Last week, we presented the first in a multi-part series focused on overall health and wellness by exploring exercises and movements that can be performed with the convenience of an at-home gym.
Today, we take a look at the role nutrition plays in our physical and mental lives.
Ms. Dawn Johnson, a Registered Licensed Dietitian who has been practicing in Northwest Indiana and Chicagoland for over 20 years, was gracious enough to speak with Marquette regarding dietary recommendations. Johnson earned her Master's prepared from NYU.
MQTT: We're facing circumstances that are limiting our exercise options (fitness centers, workout classes, etc.) thus hindering that aspect of the wellness equation. How much more of an emphasis does that place on nutrition and diet?
Johnson: Bottom line is that weight gain results when energy intake exceeds energy used. If the amount, frequency or intensity of your exercise routine has been interrupted, you would need to decrease your calorie consumption in order to maintain your weight. The less calories we burn, the less calories we need to consume. When cutting back on calories, a good place to start is beverages. Drinking calories is not as satiating as eating calories. Choose non-caloric beverages like water, seltzer water, unsweetened tea or coffee instead of energy drinks, coffee drinks, sodas, lemonade, sweetened tea and alcoholic beverages.
MQTT: One of the biggest obstacles keeping Americans from a healthy, well-rounded diet is money. So many fast food operations advertise "full meals" for $5.00. Even if a head of household was to buy groceries and prepare the food at home, it'd be tough to compete with that price. What advice would you give to those on a fixed income?
Johnson: Eating right on a budget is possible. Plan meals and snacks before going to the grocery store (or shopping online). Look over your favorite recipes. See what ingredients you already have on hand and write down the ingredients you need. Making a grocery list will reduce impulse shopping. Doubling the recipe can provide extra portions that can be brown bagged for lunch the next day. Place single portions in left-over containers. You can eat these the next day or freeze and heat up later in the week. Some nutritious, low-cost foods are: beans, peas and lentils, sweet or white potatoes, eggs, peanut butter, canned salmon or tuna, oats, brown rice, quinoa, frozen or canned fruits and vegetables.
MQTT: It seems as though inactivity triggers snacking. We don't necessarily have an appetite, but we're sitting at a table or desk for hours on end and it's "something to do." What are some healthy snacks to keep on hand that can satisfy that craving?
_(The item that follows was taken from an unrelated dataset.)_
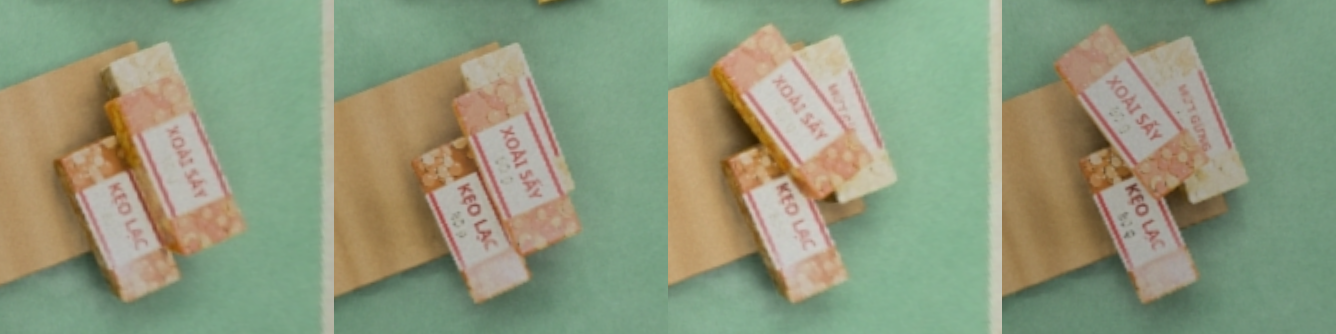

Johnson: Our mood can affect our food. When we are stressed, bored, happy or sad we may want to reach for some "comfort" food that may not be the healthiest like chips, vending machine snacks, cookies and candy. While managing our mood is one strategy, another way to prevent diet sabotage would be stocking up on healthy, crave-busting snacks like air-popped popcorn, fresh fruits, fresh vegetables, baked vegetable chips, mashed avocado with salsa eaten with low-fat baked tortilla chips and tuna on whole grain crackers. Some tips for healthy snacking include limiting snack calories to 200-300 (when less active). Fix snacks ahead of time and pre-portion. Assess your hunger on a scale of 1 to 10. Eat when you rate your hunger at a 3 or 4 and stop eating when you are at a 6 or 7.
MQTT: Clinically speaking, what
is the relationship between diet and mental health?
Johnson: Not only is eating healthy good for our bodies, it's also good for our mind. The emerging field of Nutritional Psychiatry is using food and dietary supplements in the treatment of mental health conditions such as depression, anxiety and Attention Deficit Hyperactivity Disorder (ADHD). Find a local registered dietitian with experience in behavioral health by visiting the Academy of Nutrition and Dietetics (AND) website at www.eatright.org.
Many of us feel a social obligation to support local restaurants right now. From a nutrition standpoint, that's okay to do a couple of times per week, right?
Johnson: Many people find ordering out to be time-saving. Currently, according to the Center of Disease Control and Prevention (CDC), there is no evidence of food or food packaging being associated with transmission of COVID 19. The CDC recommends if you are sick, stay home until you are better. When going out in public wear a face covering, practice social distancing and use wipes on handles or other surfaces. Healthy eating is possible when ordering carry out. Plan ahead. View menus online before ordering. Eat lighter the day of to prevent over eating. If possible, plan exercise before or after. Ask the staff for healthier options on the menu. Visualize a healthy plate including fruit, vegetables, lean meat/meat-alternative and whole grains. Recreate that healthy plate at home by ordering a balance meal.